Monday, December 26, 2011


How deeply is technology impacting on our ability to learn as adults in organisations?  
“Everything real must be experiencable somewhere, and every kind of thing experienced must be somewhere real.”
William James


How is Adult and Corporate Learning being transformed by technology?
Having spent the best part of 25 years designing, developing and delivering customised corporate curriculum for the Top 100 companies in Australia and Israel, I am constantly challenged as to how to best ‘blend’ an experiential approach within  the broad and ever expanding range of technological delivery options.
We all know that adults learn best by ‘doing’ and that focussed experiential learning creates the space and visceral reaction for real mindset and behaviour shifts to occur.

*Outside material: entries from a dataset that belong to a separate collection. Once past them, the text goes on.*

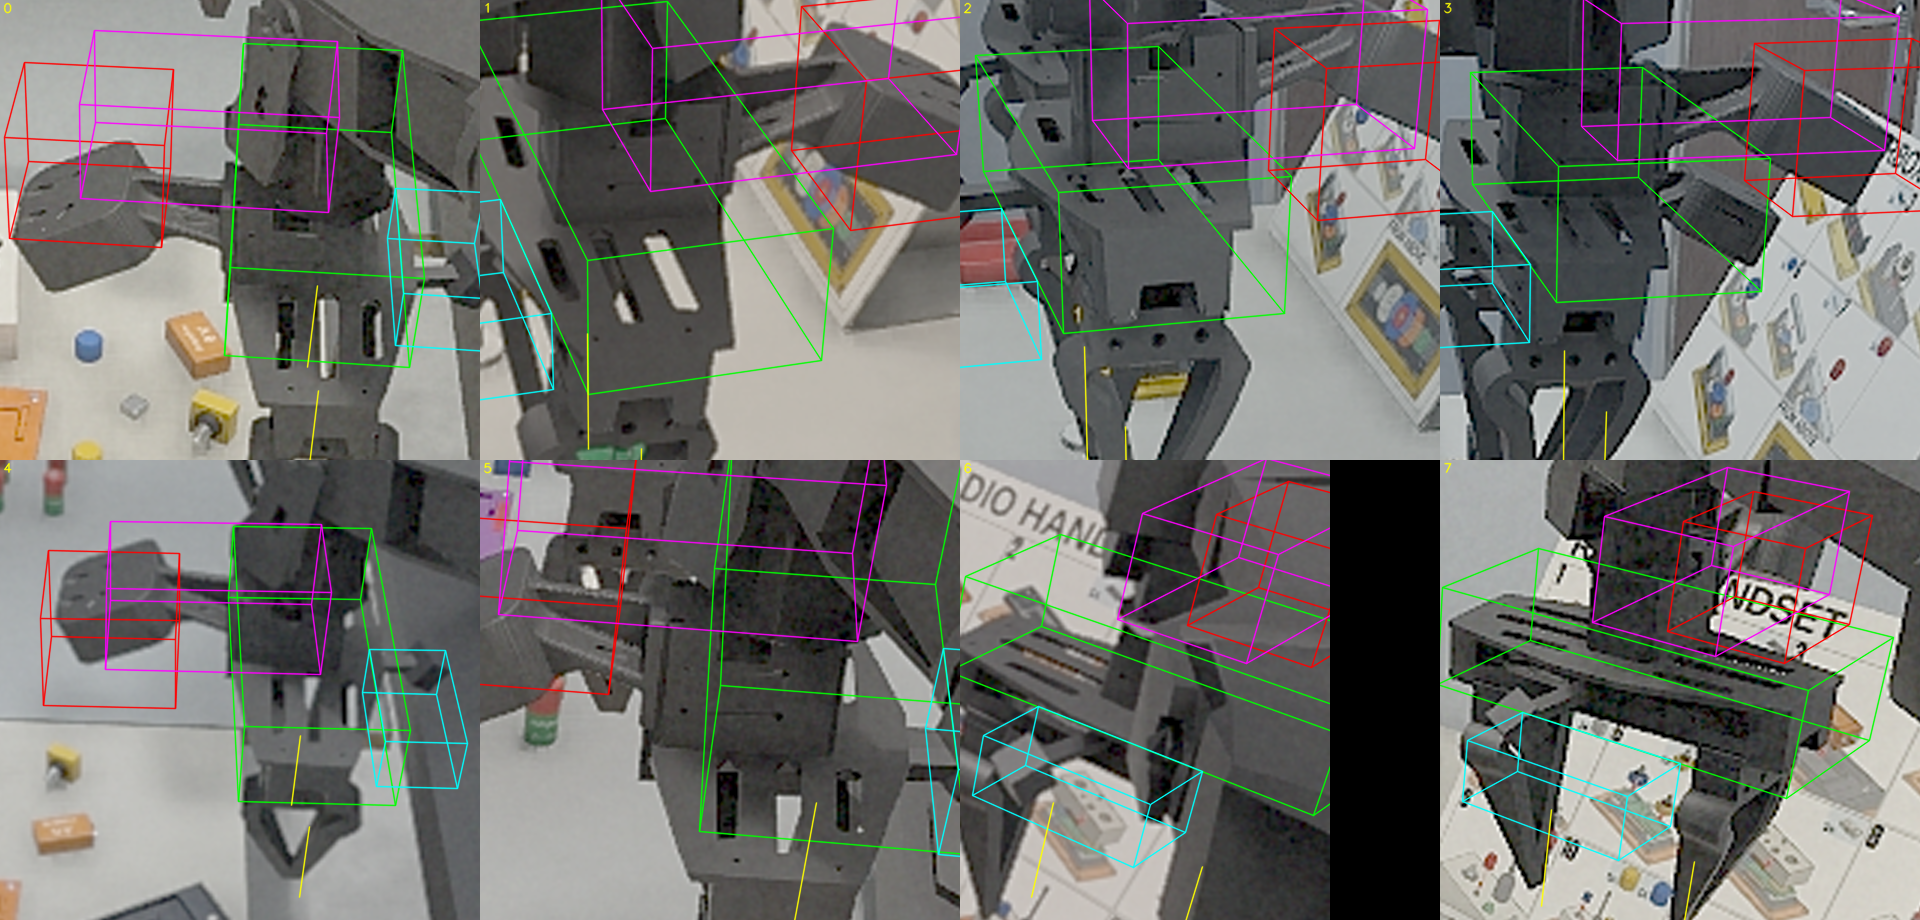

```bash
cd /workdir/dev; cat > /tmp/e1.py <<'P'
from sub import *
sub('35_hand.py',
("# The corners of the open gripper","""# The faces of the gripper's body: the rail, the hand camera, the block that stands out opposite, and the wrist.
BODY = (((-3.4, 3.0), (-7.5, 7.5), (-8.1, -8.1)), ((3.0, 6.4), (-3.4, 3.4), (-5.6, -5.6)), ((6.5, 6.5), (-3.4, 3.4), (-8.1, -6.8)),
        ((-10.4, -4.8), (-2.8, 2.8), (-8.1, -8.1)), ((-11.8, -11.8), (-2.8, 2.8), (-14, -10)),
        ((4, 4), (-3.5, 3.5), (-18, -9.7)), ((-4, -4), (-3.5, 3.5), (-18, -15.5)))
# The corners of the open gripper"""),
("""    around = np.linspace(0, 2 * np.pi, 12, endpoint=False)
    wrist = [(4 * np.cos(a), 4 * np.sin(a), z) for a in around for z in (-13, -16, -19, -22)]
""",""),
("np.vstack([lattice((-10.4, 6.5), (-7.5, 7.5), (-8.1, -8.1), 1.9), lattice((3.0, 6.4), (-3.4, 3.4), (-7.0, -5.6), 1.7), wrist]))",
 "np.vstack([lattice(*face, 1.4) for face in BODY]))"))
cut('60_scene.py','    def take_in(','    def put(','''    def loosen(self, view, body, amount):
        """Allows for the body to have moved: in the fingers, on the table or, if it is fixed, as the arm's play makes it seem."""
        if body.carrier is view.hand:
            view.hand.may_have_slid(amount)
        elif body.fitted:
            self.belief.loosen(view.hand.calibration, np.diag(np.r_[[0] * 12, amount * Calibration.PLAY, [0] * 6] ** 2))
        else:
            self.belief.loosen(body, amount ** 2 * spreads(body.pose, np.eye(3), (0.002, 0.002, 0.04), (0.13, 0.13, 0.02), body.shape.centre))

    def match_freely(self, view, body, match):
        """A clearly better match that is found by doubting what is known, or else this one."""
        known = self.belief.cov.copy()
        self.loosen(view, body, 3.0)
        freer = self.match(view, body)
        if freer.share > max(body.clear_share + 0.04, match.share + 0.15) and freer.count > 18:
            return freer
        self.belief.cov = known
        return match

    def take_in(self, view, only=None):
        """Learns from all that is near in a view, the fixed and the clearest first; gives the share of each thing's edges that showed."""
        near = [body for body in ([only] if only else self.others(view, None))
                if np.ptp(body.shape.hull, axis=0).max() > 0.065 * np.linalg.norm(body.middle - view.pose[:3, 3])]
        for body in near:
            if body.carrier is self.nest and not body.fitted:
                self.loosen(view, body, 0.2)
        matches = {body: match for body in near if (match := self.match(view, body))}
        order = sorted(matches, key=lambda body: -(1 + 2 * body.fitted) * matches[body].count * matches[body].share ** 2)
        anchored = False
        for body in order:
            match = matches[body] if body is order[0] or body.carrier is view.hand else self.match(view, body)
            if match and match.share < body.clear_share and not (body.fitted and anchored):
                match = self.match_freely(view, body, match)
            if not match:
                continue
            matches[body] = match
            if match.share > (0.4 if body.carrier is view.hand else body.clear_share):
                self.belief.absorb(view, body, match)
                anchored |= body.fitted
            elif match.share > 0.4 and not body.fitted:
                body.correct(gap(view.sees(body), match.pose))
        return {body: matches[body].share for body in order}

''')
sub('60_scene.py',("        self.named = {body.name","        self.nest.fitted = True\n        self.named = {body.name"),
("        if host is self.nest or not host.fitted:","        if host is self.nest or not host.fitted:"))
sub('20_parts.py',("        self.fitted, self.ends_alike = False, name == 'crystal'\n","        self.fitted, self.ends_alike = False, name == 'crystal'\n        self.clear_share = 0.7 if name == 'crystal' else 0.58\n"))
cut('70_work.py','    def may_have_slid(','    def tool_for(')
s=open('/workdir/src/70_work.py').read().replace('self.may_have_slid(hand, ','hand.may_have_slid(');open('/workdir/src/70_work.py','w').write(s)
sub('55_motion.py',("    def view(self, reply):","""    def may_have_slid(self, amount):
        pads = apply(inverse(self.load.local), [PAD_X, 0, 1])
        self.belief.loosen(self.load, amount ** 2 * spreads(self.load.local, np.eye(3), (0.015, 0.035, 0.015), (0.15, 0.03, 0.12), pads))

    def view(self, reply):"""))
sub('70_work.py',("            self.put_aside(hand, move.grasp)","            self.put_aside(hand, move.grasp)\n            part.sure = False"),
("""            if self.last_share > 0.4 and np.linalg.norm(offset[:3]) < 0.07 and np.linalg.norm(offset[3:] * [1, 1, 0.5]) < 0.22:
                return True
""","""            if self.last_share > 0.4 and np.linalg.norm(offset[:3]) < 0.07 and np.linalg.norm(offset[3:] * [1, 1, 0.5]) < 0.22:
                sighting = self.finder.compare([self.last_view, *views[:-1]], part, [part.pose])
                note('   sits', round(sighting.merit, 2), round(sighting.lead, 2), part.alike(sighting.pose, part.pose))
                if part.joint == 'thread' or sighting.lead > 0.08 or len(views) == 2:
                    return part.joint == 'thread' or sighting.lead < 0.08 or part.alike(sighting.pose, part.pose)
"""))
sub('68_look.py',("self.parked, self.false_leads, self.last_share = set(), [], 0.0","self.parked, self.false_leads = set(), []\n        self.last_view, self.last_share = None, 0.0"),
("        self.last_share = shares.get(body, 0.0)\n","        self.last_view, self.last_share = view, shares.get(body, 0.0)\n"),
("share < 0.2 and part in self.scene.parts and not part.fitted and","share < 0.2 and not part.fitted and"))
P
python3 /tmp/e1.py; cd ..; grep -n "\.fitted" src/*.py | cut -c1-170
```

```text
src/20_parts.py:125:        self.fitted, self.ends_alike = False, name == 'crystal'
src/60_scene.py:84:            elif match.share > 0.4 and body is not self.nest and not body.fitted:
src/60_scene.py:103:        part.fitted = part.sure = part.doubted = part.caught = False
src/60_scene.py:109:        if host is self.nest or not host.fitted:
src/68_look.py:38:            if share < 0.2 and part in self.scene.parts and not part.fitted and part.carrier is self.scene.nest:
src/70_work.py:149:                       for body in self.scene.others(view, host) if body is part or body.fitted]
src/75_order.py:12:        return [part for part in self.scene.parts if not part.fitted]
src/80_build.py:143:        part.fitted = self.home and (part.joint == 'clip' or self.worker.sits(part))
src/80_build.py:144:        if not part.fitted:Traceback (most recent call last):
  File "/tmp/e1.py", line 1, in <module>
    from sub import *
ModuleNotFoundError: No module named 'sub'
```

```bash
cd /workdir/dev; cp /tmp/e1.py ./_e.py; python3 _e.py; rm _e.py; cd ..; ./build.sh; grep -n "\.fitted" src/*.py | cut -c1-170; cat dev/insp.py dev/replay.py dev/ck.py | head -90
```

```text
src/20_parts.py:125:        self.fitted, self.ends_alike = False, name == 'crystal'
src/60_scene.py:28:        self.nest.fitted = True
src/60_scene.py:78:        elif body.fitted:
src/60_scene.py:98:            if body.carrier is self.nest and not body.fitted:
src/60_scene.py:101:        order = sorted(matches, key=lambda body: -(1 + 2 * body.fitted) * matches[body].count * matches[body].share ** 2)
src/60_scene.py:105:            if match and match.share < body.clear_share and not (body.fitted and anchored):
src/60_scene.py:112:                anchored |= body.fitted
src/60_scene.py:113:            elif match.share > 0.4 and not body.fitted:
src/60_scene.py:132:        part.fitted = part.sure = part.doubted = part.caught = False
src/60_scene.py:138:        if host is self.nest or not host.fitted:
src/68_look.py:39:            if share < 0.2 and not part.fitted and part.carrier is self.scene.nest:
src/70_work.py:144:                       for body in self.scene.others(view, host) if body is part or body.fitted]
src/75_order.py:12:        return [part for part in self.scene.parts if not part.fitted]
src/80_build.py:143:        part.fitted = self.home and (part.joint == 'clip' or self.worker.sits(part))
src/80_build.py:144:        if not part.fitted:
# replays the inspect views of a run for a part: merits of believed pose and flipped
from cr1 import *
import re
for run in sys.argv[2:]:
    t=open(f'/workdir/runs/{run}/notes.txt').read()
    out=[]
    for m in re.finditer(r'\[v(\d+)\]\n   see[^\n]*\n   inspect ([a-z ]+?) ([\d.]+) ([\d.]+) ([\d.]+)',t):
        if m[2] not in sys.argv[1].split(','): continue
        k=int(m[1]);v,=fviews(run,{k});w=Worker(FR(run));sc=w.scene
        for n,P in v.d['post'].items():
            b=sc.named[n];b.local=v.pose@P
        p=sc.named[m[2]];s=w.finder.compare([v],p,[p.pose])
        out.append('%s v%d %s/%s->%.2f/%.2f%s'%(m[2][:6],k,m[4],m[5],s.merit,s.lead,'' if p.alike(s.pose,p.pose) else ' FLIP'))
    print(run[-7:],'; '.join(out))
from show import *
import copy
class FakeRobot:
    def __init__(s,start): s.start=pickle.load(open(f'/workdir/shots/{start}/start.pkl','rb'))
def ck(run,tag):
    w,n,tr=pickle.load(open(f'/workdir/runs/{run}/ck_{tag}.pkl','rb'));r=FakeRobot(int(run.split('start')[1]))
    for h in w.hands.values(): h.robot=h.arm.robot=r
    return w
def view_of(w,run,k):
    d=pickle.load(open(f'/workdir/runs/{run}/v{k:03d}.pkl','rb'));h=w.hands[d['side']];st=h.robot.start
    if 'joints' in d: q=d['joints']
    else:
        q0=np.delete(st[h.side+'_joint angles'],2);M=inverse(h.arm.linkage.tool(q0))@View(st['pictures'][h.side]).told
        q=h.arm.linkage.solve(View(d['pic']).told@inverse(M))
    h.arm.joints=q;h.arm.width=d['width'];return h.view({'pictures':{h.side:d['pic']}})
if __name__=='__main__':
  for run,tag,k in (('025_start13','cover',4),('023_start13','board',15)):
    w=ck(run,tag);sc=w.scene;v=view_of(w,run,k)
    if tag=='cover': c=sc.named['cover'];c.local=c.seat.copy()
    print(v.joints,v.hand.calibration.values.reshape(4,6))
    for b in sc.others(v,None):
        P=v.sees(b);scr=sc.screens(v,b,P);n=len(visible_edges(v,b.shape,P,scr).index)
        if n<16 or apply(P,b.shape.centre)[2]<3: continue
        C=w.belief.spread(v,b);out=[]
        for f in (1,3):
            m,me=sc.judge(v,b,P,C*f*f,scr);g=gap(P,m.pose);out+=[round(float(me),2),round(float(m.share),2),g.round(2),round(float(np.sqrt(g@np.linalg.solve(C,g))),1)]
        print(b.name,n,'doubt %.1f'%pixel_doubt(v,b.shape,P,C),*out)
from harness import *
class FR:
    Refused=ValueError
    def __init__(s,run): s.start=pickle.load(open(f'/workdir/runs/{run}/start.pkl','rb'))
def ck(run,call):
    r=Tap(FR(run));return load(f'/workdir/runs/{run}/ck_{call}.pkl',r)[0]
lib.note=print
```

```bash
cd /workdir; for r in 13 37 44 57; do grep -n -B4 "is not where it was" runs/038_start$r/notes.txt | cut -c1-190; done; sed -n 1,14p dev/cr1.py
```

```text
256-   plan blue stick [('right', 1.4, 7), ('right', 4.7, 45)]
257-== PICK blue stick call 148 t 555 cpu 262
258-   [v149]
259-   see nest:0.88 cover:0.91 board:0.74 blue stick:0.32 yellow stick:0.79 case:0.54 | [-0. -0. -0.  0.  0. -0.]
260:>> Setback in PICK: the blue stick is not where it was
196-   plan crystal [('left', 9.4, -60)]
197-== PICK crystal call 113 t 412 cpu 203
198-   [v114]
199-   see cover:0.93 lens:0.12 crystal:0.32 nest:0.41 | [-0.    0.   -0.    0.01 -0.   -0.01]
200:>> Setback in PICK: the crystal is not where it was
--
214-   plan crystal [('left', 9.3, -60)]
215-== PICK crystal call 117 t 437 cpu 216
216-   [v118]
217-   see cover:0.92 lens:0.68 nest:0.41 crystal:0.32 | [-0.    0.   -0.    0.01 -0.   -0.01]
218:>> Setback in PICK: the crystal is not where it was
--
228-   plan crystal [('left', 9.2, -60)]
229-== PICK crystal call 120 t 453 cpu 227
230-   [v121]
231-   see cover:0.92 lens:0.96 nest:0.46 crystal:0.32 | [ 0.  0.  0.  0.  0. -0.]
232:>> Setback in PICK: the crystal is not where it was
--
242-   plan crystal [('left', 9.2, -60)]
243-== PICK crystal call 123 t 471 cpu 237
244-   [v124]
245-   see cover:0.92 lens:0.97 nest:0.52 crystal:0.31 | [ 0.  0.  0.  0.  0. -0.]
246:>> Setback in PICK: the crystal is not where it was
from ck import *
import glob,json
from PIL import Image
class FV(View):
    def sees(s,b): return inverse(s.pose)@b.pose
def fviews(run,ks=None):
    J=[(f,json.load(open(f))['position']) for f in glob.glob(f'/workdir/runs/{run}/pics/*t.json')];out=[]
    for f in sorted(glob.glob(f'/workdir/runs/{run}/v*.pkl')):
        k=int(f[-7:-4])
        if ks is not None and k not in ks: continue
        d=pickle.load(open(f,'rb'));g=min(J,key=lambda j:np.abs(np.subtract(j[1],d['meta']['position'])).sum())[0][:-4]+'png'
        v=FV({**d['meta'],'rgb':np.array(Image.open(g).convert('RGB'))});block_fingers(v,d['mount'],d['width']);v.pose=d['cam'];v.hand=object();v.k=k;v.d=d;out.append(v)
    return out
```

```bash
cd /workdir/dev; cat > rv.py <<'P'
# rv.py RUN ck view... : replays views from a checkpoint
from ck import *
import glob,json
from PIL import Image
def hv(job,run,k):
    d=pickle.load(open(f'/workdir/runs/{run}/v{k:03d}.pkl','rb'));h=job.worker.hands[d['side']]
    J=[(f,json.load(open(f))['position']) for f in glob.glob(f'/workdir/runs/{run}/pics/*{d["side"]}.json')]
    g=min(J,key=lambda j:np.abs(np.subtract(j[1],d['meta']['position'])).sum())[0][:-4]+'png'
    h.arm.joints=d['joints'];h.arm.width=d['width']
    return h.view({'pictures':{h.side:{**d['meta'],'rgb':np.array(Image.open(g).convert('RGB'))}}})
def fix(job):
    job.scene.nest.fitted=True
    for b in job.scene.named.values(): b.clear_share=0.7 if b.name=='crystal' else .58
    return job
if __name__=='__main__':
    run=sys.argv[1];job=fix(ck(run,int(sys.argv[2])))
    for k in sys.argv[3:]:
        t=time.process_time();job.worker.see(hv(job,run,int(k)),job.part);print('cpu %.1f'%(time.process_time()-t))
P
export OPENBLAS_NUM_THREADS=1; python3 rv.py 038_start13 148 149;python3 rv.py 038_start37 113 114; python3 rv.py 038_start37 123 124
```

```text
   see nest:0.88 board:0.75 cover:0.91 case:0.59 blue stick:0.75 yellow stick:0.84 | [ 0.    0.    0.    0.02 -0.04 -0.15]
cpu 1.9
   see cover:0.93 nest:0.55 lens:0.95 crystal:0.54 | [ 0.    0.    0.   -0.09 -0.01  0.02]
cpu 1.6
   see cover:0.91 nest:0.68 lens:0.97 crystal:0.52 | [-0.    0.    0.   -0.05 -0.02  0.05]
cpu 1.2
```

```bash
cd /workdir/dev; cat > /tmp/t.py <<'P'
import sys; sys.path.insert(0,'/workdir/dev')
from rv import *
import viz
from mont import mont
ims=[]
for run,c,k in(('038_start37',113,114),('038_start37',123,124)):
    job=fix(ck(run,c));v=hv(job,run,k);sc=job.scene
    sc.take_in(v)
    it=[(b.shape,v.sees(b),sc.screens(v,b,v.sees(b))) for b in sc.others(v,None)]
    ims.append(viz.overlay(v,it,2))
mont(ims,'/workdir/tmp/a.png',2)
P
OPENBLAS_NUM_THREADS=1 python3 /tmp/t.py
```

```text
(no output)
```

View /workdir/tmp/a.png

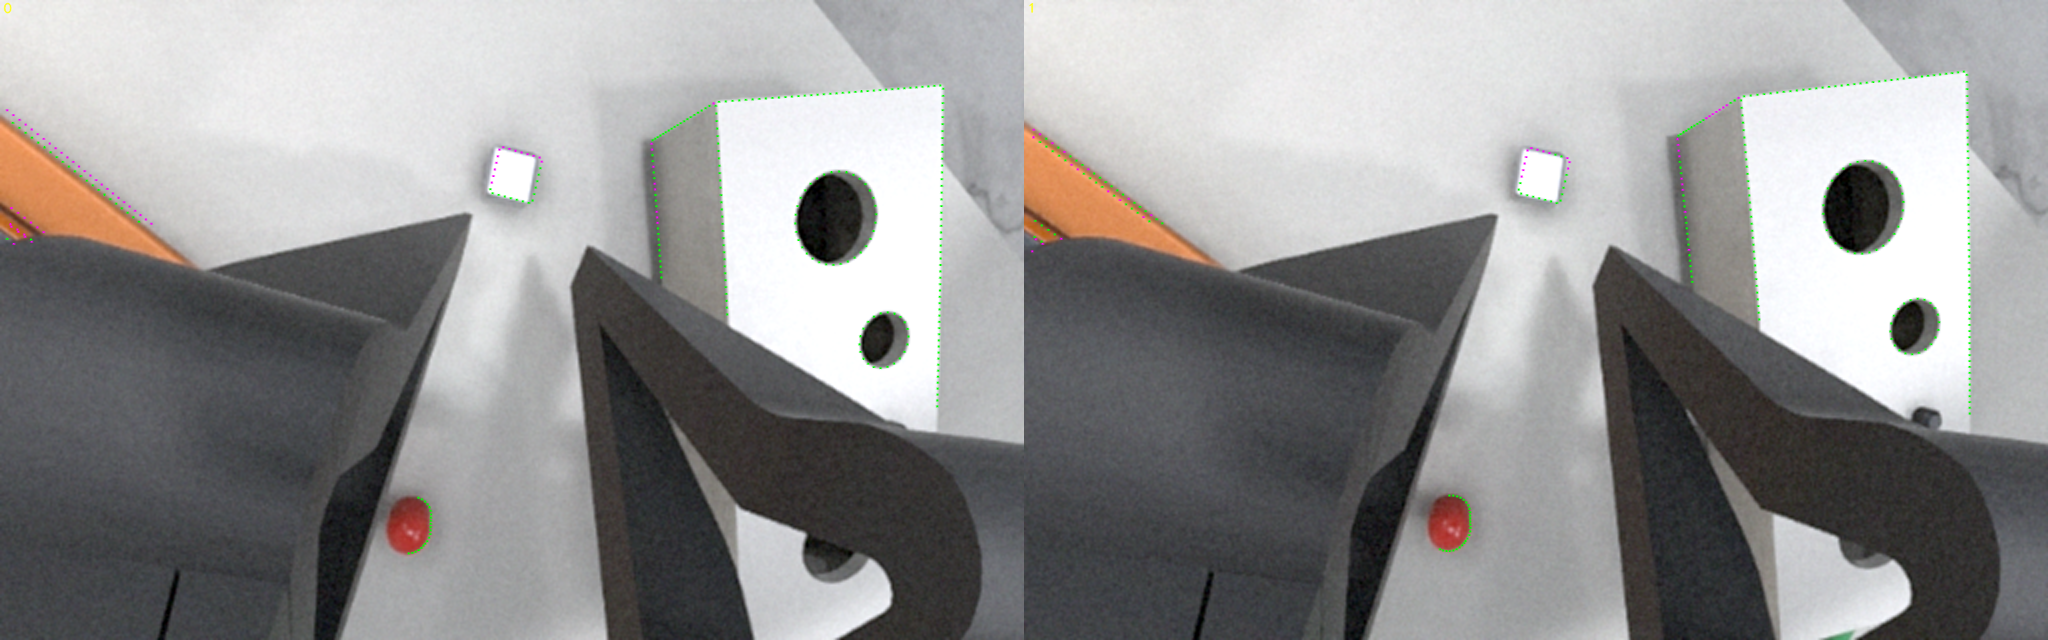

Recent studies in neuroscience have also revealed that the brain is ‘plastic’ and reinforced the principle of the ‘beginners mind’. That is, to create the space, in this case, the neural pathways, for the new, we must discard some of the old!
Translating ‘theory’ into real and genuine practices is the most significant challenge for both the corporate curriculum, learning program designer and the adult learner.
Imagine how easy life could be if we If we could effectively ‘do’ everything we encounter online, without having to ever make a mistake and encounter an uncomfortable ‘learning experience’?
So how can we blend the best, most time effective, and valuable learning solutions?
David Kolb, the acknowledged master of Experiential Learning, in his latest work suggests that we create a ‘deliberate experiential learning’ 4 step process:

1.      Understand the Learners Identity
2.      Build Collaborative Learning Relationships
3.      Create Mindful Presence
4.      Install Deliberate Practice
To do this effectively, and to meet the needs of our ‘time poor’ learner, we can customise and blend a cocktail of face to face, experiential and internet delivery mechanisms.
  1. Understanding the Learners Identity
The diehard ‘Needs Analysis’ process can now be done via a blend of face to face or focus group interviews and focussed and customised and gamified online surveys. The observant and skilled curriculum designer can then pace out the existing range of ‘fixed’ or ‘growth’ mindsets that will either support or inhibit the learning process and solve the business issue or problem.
  1. Building Collaborative Learning Relationships
The overall approach includes a mix of partnering, mentoring or coaching, can be web based via teleconferences, learning pods, gamifications, online communities and web based journaling processes.
  1. Creating Mindful Presence
The ‘must have’ experiential process to support and ‘bring to life’ the chosen theoretical framework! Whilst pre-reading and action learning assignments will enable further tailoring to the organisations specific business needs, they will not create the experience required for learning to occur. Learners benefit from experiencing ‘the power of now’, retreat and reflection, silence and deep attention. Residential retreats, with focussed emergence and customised, memorable and challenging activities are the prerequisites for successful and enduring ‘learning experiences’.
  1. Installing Deliberate Practice
The most often overlooked and most critical success factor in the adult learning process and also easily the most easily delivered via technology. Focussed attention, repetition, feedback, practice, goal setting, correction, self observation and reflection processes can all be established and tracked via online mechanisms. Gamifying the experiential activity into a series of targeted practice building webinar based business application sessions extends its usage, maximises the investment and establishes increased relevance.
Online communities, teleconferences, web based journals, group learning pods further embed and integrate the learning process.
So when designing and developing your next Corporate Learning Program you might want to consider how you can best meet your clients needs and deliver real and enduring value by stepping back into the learning zone yourself!




“…there is only one primal stuff or material in the world, a stuff of which everything is composed… we call that stuff ‘pure experience.”